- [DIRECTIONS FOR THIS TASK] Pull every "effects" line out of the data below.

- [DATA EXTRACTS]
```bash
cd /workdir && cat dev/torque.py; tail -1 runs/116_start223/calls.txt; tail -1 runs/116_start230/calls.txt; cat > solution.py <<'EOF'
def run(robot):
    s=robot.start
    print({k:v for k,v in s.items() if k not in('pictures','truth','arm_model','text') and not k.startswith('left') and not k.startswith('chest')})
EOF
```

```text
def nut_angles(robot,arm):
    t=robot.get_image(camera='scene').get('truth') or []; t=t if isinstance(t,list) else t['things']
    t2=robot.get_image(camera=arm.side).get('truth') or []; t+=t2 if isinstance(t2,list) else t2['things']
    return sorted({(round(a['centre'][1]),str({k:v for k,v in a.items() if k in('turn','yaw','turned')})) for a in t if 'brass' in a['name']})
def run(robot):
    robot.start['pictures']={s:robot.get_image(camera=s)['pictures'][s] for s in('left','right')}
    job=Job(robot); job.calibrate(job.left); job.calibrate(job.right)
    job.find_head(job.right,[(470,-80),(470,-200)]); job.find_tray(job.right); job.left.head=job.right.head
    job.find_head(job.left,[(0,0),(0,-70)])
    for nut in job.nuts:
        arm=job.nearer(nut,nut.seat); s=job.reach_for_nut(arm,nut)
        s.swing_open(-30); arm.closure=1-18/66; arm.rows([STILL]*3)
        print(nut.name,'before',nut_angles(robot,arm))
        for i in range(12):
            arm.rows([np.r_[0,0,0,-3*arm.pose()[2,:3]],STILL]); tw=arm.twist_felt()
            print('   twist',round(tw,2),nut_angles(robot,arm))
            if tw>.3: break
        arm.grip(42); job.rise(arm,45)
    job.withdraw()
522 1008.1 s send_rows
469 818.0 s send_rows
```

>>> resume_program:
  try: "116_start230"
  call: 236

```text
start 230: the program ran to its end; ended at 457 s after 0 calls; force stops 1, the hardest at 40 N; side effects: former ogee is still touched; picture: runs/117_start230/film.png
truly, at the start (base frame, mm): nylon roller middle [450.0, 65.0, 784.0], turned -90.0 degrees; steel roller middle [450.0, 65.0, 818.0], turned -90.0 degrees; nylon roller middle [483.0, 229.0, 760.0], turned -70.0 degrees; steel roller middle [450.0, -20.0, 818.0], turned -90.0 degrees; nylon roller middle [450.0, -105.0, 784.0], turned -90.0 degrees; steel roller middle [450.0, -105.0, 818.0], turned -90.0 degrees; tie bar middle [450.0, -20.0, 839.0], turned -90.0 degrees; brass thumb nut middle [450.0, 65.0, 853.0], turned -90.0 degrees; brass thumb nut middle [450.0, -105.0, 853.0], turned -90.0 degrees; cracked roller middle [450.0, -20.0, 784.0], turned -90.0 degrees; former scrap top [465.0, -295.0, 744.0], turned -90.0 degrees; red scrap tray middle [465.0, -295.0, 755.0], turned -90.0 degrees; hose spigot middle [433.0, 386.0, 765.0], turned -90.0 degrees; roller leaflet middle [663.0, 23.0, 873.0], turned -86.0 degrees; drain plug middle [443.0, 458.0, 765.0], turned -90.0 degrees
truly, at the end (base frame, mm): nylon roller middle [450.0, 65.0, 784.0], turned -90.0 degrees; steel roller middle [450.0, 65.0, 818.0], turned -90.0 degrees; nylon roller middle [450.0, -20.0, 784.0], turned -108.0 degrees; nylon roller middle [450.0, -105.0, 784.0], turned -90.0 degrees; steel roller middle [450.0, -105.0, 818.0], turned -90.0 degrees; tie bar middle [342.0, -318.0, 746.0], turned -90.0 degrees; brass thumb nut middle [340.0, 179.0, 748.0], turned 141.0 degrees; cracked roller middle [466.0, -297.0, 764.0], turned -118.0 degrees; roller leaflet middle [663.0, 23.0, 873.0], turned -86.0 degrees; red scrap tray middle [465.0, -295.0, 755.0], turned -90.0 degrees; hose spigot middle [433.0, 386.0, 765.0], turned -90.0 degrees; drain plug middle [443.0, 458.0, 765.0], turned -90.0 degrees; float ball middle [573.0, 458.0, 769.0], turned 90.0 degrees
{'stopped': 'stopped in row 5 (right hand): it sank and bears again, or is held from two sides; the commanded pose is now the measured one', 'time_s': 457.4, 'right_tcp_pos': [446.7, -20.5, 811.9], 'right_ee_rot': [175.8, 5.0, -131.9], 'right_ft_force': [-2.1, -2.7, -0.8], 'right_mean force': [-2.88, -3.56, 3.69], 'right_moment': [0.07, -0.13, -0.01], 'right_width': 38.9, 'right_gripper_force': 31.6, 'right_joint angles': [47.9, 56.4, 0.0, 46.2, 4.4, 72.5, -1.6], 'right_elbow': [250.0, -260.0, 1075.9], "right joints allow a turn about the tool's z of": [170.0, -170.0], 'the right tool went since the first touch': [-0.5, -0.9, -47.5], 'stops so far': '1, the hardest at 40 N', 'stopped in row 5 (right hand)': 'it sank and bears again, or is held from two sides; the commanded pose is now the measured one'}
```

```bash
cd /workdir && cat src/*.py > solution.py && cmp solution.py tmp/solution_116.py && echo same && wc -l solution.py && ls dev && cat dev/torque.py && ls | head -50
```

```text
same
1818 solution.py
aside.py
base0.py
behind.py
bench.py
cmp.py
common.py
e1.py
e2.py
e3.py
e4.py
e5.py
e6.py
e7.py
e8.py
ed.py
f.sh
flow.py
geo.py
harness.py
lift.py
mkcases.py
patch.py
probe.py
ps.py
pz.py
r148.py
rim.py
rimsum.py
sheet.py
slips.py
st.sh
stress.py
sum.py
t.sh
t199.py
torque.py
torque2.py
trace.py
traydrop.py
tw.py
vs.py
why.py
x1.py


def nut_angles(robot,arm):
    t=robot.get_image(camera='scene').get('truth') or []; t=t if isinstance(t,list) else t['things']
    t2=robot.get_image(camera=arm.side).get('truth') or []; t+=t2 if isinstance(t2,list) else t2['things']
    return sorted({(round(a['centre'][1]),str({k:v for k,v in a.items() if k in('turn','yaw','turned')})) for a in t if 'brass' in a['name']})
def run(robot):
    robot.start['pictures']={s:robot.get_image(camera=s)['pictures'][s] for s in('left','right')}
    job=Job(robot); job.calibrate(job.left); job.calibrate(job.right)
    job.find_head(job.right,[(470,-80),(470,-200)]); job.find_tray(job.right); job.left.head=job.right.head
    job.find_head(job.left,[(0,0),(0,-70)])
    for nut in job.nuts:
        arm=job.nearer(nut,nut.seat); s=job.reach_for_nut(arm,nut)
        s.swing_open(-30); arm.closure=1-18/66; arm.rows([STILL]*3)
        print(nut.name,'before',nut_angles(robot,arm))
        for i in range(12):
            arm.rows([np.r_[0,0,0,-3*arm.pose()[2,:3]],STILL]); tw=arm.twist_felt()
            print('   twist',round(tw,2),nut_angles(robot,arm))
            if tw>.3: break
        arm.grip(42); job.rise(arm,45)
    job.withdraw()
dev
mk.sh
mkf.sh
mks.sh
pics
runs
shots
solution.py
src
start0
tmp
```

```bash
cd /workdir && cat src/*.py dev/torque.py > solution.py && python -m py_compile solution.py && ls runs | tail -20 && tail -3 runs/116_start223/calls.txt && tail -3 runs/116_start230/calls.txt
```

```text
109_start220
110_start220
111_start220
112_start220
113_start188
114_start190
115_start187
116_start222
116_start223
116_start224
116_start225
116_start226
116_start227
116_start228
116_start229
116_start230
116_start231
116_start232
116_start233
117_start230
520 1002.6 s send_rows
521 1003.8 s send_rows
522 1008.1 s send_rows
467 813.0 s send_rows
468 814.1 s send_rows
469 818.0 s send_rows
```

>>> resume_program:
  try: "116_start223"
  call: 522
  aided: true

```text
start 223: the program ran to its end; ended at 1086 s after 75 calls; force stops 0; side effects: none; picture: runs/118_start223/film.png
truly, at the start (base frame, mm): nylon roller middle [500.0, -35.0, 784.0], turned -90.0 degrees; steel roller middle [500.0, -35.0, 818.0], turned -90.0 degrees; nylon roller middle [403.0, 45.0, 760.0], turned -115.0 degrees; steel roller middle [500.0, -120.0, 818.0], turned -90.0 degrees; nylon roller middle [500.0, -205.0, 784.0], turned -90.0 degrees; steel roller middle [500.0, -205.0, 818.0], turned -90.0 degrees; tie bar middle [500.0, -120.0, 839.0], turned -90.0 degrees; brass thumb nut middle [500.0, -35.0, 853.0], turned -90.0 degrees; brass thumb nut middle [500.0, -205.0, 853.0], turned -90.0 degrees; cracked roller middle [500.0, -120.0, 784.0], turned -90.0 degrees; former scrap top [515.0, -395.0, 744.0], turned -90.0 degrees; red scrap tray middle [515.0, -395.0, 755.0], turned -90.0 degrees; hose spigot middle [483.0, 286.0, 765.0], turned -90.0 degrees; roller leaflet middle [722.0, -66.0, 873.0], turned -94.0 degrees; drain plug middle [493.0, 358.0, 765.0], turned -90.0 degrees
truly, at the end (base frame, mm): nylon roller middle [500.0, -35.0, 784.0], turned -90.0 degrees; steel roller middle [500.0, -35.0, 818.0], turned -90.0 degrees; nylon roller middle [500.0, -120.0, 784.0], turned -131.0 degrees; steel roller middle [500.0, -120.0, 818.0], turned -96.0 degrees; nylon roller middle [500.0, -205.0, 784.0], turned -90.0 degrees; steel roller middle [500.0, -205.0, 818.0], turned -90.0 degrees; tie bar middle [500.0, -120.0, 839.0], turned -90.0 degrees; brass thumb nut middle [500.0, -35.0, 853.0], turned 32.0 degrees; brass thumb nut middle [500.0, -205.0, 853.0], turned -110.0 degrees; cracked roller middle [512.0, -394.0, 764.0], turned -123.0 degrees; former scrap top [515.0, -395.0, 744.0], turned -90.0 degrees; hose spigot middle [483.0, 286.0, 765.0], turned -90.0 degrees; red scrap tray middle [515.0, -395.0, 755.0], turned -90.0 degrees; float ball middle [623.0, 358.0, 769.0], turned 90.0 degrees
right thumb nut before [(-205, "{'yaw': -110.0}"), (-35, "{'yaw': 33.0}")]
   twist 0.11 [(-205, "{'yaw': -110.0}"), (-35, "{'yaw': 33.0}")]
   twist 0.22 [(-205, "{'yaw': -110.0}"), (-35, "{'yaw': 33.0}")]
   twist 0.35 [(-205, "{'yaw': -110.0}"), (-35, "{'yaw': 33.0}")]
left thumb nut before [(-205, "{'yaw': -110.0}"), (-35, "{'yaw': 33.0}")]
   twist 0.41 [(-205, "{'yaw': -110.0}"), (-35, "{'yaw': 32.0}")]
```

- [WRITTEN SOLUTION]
start 230: the program ran to its end; ended at 457 s after 0 calls; force stops 1, the hardest at 40 N; side effects: former ogee is still touched; picture: runs/117_start230/film.png
start 223: the program ran to its end; ended at 1086 s after 75 calls; force stops 0; side effects: none; picture: runs/118_start223/film.png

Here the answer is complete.